Richard Duardo

Richard Duardo The Screamers Serigraph 1980 AP1220

Regular price $1,000.00

The kanji on the right leads us to suppose this was designed as an album or cd cover for the Japanese market. It also became a famous print in a larger format. As it stands you couldn't find a finer time capsule of the exhilarating mix of LA culture in the 80s, a seminal punk band imaged by a seminal Chicano artist.

Measures 11 1/4" x 11 1/4". Unsigned.

From his LA Times obituary bDavid Colker Nov. 16, 2014

Master art printer Richard Duardo, who was a pivotal figure in the Chicano art community in Los Angeles, died Tuesday at home in Los Angeles. He was 62.

A gregarious, prominent figure in the downtown arts scene, he worked as a printer with numerous world-famous artists, including David Hockney, Keith Haring and Banksy. And his own creations — silk-screen portraits of Jimi Hendrix, Bob Dylan, Duke Ellington, Che Guevara, Lauren Bacall and many others — were highly praised. But it was his support for young artists, especially in the Chicano community, that brought forth dozens of online tributes after his death and a growing memorial of candles, photos and other objects outside his downtown print studio, Modern Multiples.
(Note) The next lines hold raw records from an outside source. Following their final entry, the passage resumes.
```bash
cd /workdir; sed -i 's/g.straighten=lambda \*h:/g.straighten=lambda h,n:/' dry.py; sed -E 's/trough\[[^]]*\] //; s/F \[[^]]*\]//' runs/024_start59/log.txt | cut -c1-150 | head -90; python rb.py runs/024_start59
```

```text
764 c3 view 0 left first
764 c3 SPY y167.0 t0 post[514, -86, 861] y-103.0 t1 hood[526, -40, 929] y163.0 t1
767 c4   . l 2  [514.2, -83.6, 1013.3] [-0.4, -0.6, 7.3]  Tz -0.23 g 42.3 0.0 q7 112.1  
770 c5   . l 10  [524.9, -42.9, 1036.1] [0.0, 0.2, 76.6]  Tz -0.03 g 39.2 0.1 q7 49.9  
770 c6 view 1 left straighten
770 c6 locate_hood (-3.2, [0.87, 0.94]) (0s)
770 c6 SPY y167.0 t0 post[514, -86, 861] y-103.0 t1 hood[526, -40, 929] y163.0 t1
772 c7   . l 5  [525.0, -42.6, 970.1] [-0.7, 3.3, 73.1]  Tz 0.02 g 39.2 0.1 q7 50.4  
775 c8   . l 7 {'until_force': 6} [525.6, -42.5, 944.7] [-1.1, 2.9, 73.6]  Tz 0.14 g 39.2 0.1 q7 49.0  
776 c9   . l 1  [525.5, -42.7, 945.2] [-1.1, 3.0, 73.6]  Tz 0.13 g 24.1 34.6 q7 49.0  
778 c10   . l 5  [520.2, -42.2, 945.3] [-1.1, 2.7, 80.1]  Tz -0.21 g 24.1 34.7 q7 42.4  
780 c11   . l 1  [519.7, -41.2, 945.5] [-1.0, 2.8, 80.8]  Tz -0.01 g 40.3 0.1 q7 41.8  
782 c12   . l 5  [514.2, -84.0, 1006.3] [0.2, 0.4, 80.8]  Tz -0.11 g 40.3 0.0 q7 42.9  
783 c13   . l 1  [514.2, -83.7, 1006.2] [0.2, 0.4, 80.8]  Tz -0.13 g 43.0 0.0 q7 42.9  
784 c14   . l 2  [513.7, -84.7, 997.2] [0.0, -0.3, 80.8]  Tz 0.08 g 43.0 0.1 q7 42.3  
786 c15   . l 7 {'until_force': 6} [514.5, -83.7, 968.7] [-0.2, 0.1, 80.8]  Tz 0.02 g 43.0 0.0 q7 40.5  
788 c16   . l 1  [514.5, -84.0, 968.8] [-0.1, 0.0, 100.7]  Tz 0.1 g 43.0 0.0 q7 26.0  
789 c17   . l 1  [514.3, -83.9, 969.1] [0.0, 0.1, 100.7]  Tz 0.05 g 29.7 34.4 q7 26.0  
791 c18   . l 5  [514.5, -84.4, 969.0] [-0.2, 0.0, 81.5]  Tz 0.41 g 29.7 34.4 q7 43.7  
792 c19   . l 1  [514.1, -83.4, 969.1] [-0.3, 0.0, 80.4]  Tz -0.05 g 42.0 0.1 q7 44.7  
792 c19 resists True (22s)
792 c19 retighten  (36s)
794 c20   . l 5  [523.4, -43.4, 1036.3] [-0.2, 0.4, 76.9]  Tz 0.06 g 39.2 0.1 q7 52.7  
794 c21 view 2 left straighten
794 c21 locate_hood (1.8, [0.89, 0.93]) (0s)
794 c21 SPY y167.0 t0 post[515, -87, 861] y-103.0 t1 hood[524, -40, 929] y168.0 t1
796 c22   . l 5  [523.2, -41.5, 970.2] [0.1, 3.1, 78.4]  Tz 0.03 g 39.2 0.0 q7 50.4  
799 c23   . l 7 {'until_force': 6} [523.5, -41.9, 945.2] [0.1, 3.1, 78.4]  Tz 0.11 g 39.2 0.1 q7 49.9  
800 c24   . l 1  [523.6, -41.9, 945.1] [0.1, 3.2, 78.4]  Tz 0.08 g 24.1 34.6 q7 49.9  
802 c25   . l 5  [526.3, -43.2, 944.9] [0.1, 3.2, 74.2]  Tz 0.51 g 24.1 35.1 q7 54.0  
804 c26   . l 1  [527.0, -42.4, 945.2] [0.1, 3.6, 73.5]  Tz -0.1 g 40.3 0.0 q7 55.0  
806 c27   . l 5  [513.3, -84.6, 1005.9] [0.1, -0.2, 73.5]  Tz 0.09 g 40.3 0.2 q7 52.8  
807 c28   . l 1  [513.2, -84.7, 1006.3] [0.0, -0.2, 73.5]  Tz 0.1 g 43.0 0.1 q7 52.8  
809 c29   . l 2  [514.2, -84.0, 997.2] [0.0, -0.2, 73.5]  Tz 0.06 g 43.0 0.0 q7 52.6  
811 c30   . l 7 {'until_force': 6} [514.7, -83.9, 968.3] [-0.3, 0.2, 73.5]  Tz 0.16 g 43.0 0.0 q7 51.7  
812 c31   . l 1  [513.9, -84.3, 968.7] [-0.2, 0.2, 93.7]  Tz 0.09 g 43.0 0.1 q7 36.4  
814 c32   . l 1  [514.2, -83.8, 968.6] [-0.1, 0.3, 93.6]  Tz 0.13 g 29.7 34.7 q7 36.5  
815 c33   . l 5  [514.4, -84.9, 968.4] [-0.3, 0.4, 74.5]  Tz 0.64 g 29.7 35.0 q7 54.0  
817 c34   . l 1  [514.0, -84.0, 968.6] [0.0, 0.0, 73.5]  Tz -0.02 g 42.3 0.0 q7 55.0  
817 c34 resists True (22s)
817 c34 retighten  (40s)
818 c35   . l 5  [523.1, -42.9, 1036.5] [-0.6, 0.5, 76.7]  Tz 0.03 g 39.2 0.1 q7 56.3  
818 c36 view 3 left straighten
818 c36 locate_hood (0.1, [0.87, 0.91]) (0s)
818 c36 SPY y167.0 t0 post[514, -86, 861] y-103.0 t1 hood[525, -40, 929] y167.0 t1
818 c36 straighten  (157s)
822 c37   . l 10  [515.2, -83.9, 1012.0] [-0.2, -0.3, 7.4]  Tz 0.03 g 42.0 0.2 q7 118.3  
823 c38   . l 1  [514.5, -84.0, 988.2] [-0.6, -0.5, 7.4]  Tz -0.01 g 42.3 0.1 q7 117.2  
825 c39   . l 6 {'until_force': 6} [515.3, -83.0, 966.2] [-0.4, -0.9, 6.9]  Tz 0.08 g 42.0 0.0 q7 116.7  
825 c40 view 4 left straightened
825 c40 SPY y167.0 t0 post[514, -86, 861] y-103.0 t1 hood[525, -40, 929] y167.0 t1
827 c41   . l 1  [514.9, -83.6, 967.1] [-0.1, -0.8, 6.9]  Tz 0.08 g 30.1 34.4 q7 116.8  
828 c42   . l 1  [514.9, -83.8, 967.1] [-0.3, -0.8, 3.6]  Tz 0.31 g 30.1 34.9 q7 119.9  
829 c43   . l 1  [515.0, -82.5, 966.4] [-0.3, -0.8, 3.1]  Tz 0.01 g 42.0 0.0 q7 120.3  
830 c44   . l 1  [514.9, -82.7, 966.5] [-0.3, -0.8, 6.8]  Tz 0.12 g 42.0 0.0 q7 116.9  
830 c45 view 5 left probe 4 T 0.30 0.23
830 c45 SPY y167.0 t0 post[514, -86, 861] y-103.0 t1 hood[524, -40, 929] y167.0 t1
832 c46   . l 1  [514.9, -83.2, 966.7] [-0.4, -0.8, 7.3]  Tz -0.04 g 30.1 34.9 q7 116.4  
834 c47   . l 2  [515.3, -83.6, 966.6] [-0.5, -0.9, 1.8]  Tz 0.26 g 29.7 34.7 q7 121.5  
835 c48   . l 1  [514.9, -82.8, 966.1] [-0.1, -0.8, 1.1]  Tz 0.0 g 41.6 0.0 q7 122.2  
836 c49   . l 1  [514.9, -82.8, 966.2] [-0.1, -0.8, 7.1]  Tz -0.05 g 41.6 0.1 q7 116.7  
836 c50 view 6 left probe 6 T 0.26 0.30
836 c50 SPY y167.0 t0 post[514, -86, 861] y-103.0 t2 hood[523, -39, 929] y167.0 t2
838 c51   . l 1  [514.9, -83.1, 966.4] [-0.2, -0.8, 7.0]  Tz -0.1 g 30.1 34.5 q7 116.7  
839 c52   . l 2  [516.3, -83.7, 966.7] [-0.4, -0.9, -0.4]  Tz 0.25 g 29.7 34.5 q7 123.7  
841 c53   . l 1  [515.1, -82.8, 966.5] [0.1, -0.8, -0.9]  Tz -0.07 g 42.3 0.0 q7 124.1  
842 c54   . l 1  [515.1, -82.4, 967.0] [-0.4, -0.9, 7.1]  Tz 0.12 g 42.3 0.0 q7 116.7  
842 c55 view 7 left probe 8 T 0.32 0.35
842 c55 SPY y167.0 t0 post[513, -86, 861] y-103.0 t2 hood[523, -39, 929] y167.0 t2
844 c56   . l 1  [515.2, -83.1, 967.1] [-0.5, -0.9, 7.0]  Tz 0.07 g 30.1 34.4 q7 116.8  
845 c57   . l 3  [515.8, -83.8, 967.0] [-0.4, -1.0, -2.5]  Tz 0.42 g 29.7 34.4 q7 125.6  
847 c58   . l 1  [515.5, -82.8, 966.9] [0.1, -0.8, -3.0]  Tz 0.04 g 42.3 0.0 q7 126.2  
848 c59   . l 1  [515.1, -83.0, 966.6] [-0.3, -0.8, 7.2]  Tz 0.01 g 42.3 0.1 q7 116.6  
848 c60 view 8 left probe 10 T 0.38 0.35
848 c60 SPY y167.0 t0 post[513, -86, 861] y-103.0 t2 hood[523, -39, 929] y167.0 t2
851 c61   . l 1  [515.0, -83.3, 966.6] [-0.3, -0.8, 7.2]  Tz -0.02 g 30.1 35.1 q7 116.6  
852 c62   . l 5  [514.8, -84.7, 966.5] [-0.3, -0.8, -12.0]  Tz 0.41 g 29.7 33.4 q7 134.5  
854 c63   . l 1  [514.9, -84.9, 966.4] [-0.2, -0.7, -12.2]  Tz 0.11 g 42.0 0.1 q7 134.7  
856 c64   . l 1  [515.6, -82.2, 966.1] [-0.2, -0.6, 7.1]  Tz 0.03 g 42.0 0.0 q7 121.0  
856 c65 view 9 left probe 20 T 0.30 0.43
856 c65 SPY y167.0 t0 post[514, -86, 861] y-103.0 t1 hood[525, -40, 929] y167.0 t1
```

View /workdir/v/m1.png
Duardo was born May 15, 1952, in Boyle Heights. He graduated from Franklin High School in Highland Park and studied art at Pasadena Community College and UCLA, where he got a master’s degree in fine art.

 

But after college he felt that he was in danger of straying from his roots. “I was determined to find myself again, and who I really was as a Chicano,” he said in a videotaped interview for KCET. “I went straight back to the neighborhood I was born in.” After working with the famed Self-Help Graphics arts center that specializes in printmaking, Duardo was a co-founder in the late 1970s of the Centro de Arte Público, a highly political arts collective in Highland Park.